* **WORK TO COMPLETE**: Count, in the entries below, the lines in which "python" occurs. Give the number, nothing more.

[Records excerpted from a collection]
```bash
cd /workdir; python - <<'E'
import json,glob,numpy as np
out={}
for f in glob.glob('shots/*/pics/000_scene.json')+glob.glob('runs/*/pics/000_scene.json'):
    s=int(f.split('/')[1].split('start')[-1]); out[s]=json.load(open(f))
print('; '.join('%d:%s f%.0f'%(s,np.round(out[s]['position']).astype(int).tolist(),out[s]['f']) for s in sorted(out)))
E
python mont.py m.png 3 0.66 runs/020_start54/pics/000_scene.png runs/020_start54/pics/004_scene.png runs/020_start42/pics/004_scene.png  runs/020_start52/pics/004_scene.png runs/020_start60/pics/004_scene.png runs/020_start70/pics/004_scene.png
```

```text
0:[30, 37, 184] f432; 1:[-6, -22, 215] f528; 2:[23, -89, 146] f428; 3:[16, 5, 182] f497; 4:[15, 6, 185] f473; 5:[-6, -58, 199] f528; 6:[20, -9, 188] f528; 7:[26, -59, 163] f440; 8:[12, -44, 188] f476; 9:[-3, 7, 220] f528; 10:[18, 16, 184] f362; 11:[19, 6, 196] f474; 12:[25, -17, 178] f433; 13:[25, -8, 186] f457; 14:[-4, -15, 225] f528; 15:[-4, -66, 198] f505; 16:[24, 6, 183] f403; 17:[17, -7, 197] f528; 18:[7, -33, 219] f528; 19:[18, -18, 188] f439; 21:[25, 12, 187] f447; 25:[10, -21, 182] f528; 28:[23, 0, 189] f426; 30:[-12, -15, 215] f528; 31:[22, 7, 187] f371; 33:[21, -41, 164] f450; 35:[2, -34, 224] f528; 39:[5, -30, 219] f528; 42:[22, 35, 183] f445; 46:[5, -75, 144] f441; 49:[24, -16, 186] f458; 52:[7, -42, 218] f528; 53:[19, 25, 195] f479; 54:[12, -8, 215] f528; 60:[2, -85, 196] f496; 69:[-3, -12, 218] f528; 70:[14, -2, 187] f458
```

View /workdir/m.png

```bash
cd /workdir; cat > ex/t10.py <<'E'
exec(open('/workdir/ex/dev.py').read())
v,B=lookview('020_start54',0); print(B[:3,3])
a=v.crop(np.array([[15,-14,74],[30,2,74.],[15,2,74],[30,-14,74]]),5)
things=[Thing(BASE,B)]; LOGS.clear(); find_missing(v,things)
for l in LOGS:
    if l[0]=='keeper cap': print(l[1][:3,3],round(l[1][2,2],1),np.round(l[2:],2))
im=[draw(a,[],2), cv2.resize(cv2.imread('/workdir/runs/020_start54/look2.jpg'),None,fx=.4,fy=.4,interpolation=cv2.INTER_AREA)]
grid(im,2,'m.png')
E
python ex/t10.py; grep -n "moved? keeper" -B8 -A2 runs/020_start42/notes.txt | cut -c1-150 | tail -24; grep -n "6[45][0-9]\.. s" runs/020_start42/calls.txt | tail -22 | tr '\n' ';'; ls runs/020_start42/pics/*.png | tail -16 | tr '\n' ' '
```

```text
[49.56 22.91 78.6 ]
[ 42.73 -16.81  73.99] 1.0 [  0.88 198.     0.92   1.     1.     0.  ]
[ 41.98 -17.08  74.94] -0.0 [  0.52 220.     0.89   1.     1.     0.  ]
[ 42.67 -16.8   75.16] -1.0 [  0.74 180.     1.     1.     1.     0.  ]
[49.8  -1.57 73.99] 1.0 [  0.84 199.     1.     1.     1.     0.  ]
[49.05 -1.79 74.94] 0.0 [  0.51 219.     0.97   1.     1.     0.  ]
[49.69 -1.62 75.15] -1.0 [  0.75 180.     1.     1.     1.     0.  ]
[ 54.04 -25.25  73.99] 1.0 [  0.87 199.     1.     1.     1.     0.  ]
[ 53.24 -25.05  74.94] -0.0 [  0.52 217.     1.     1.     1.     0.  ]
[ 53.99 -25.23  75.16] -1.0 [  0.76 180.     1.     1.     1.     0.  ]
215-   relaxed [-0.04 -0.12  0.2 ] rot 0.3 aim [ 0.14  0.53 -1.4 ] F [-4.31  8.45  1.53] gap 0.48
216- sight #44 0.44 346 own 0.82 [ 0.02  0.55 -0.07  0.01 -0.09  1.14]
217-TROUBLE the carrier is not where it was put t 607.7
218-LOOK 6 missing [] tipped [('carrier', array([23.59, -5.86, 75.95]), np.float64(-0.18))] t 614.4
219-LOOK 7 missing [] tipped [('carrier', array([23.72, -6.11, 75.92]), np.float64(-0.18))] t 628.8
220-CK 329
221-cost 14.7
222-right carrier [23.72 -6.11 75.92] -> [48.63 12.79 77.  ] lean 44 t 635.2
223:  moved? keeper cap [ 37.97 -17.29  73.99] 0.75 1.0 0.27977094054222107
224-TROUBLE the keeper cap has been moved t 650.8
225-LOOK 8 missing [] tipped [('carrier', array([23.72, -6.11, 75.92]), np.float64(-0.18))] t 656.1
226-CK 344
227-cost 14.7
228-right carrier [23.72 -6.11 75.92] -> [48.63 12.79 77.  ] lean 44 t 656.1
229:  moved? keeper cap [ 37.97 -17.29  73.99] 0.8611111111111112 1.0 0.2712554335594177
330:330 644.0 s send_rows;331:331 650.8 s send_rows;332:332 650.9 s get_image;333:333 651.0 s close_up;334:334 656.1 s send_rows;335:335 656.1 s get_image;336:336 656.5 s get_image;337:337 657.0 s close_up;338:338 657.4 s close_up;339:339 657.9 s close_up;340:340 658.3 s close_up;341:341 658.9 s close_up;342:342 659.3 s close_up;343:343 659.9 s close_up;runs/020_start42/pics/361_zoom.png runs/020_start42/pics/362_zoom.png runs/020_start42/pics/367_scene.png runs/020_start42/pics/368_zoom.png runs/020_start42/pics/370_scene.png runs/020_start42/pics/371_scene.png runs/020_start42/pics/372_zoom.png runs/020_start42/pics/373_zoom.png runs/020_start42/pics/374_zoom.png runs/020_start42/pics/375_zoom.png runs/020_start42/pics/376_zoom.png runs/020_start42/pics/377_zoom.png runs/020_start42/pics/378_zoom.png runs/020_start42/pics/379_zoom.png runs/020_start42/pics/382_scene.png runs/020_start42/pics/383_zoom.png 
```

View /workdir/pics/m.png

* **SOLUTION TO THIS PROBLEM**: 3